1. Device for damping vehicle body inclinations with

two hydraulic vibration dampers each assigned to a vehicle wheel,

- A compensation device connected to the vibration dampers via hydraulic lines, which has different, size-variable chambers and a first separating piston, wherein

the first separating piston delimits a first chamber which can be filled with compressible medium,

a second and a third chamber are present, each of which can be filled with hydraulic fluid,

- The second and the third chamber is connected via one of the hydraulic lines to one of the vibration dampers and

- A valve is arranged between the second and third chamber, via which the two chambers can communicate with one another, characterized in that a bypass (40; 50) is present parallel to the valve (32, 33), which bypasses the second and third chamber (28 , 29) connects with each other.

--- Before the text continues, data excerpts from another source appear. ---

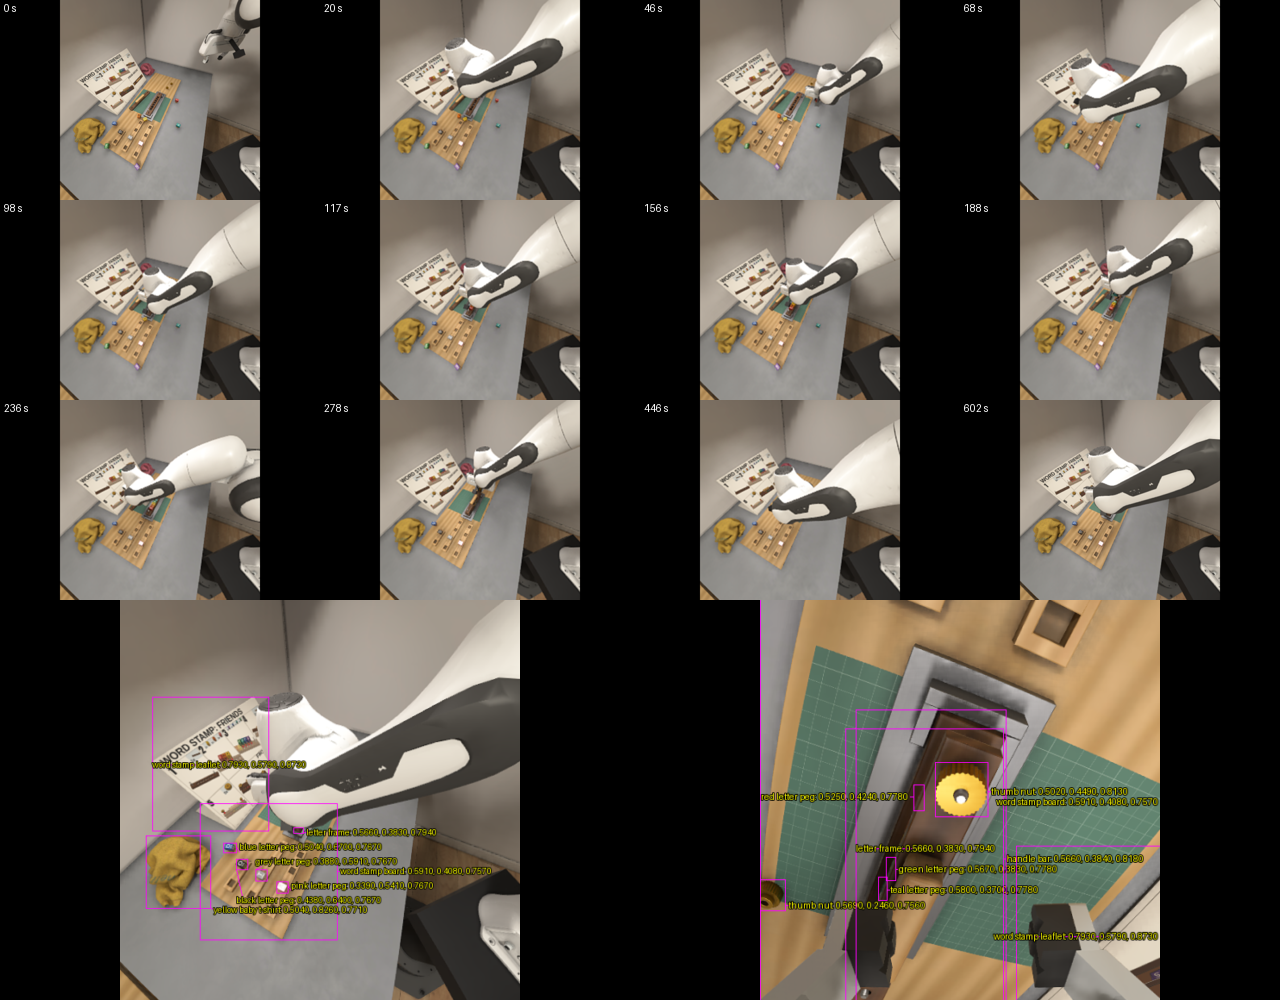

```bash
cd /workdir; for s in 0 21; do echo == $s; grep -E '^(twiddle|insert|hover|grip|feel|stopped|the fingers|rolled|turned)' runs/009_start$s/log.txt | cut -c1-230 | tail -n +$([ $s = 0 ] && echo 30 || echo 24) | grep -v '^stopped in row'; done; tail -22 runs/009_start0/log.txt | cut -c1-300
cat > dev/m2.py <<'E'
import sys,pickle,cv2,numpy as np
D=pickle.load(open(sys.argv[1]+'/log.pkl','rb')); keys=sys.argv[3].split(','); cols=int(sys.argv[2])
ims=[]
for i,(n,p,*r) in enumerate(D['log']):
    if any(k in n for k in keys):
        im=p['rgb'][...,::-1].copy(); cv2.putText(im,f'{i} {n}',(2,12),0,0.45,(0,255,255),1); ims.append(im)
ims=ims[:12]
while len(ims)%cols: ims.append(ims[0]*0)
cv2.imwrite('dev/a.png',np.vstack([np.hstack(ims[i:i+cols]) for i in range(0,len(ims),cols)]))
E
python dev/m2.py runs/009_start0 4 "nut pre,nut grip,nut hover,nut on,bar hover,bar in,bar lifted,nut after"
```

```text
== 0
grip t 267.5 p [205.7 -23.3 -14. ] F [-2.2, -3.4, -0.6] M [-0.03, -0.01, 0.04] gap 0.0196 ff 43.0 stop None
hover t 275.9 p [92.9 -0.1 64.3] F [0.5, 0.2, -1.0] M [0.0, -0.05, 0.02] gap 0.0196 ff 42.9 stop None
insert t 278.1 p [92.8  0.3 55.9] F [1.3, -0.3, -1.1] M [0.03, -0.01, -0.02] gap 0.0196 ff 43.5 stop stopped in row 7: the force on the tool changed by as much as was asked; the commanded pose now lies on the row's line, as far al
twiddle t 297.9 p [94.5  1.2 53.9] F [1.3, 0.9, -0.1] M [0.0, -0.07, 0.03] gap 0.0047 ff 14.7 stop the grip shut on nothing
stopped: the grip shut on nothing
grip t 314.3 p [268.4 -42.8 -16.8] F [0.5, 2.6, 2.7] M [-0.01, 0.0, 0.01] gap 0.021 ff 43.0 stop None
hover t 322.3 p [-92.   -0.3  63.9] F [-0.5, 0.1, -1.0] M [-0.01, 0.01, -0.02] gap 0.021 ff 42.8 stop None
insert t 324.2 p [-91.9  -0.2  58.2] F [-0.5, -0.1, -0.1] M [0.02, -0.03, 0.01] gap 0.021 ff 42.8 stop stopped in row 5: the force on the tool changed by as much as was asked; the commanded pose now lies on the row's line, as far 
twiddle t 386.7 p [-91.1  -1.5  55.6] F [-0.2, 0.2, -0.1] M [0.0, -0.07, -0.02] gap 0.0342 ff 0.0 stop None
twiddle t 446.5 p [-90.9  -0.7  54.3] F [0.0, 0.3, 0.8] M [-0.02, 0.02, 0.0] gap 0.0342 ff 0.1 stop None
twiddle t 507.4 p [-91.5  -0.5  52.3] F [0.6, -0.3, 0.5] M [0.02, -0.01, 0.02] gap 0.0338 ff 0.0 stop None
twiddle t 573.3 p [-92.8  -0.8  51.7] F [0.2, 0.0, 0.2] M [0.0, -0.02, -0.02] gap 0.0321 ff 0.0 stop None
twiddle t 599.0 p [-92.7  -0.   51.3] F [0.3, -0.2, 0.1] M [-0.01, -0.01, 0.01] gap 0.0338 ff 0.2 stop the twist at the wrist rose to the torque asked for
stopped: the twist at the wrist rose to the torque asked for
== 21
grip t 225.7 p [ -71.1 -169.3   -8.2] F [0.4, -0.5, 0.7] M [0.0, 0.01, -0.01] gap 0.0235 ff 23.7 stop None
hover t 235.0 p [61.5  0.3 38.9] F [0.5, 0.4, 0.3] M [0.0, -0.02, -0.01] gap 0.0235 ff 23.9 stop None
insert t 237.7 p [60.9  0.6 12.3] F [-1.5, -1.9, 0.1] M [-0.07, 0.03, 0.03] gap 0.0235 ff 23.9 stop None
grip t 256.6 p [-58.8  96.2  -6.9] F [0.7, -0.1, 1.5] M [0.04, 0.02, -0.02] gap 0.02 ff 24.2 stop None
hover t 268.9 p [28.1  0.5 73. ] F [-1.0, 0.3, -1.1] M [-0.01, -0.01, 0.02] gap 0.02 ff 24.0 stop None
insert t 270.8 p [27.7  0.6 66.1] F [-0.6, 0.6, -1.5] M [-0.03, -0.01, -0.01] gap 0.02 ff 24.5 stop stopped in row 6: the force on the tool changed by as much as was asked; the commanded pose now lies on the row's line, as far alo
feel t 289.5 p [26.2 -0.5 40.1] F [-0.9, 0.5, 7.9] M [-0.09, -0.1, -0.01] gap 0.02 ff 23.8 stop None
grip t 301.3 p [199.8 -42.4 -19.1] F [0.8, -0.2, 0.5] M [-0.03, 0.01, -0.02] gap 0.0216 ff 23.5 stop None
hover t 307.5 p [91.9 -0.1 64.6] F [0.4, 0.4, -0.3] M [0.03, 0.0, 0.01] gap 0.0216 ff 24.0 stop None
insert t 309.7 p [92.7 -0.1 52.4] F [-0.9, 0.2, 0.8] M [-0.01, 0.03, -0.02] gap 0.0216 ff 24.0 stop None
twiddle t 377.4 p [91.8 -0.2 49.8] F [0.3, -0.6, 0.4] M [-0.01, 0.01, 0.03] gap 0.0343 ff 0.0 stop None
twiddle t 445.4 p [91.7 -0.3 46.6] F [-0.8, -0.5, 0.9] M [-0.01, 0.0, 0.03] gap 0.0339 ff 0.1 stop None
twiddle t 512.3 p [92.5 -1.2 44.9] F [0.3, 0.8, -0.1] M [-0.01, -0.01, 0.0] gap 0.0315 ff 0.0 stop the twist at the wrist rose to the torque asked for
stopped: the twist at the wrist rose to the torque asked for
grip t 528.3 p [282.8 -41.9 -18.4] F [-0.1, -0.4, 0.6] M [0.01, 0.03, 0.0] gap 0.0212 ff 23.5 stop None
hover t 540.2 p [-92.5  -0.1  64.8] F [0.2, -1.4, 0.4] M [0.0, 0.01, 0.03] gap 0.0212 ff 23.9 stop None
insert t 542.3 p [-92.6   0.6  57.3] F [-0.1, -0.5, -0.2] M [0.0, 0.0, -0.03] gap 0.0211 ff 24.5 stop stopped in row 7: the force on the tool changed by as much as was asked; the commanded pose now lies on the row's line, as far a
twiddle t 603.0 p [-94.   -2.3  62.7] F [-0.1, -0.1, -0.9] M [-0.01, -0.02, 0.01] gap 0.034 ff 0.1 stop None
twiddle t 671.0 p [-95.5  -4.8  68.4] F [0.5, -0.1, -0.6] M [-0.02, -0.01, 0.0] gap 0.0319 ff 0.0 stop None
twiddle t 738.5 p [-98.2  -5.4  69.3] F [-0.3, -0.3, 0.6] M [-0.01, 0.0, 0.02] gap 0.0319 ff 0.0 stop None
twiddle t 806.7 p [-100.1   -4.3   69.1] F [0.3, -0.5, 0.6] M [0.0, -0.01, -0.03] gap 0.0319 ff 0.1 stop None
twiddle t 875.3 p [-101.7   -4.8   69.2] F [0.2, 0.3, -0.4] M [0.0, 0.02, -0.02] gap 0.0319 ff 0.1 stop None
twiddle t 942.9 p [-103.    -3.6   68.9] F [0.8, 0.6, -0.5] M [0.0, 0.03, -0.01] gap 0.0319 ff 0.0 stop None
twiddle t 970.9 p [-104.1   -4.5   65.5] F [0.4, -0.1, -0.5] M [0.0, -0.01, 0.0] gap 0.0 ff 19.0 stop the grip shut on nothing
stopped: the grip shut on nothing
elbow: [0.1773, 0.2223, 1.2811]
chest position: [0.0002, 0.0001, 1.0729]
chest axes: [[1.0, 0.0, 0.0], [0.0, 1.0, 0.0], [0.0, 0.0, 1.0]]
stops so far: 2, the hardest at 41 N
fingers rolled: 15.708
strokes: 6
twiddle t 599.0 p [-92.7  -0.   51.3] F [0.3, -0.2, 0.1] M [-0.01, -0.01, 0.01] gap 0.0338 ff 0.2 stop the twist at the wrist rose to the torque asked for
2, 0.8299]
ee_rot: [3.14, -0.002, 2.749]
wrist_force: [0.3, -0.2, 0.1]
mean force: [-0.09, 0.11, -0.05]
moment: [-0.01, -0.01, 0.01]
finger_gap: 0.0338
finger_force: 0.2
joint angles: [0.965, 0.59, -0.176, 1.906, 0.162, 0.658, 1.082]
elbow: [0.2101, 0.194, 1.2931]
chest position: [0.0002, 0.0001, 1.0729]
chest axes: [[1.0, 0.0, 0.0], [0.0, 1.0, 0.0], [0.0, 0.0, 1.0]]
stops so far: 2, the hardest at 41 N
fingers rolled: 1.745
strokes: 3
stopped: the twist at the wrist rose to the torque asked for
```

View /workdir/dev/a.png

2. Device according to claim 1, characterized in that the first separating piston (25) is connected to a piston rod (26) on which a second separating piston (27) is held, the second separating piston (27) second and third chamber (28,29) delimited and contains the valve (32,33).

3. Apparatus according to claim 2, d a d u r c h g e k e n n z e i c h n e t that the bypass (40, -50) within the piston rod

(26; 26a, 26b) runs or is integrated in the second separating piston (27).

4. The device as claimed in one of the preceding claims, that the bypass (40; 50) has a throttle point (51),

5. The device according to claim 4, so that the flow cross-section through the throttle point (51) can be changed.

6. Device according to one of the preceding claims, d a d u r c h g e k e n n z e i c h n e t that a differential pressure piston (44) is arranged at least in sections axially movable in the bypass (40).

7. The device according to claim 6, characterized in that the piston rod (26) is made in several parts (26a, 26b), the differential pressure piston (44) in a recess (43) of the part (26b) of the piston rod (26) is guided which the second separating piston (27) is supported.

8. Device according to one of the preceding claims, characterized in that the second separating piston (27) is at least partially axially displaceably supported on the piston rod (26). Device according to claim 7 or 8, characterized in that a damping device (45) is provided between the differential pressure piston (44) or the second separating piston (27) and a mechanical stop (35, 36) of the piston rod (26) associated therewith.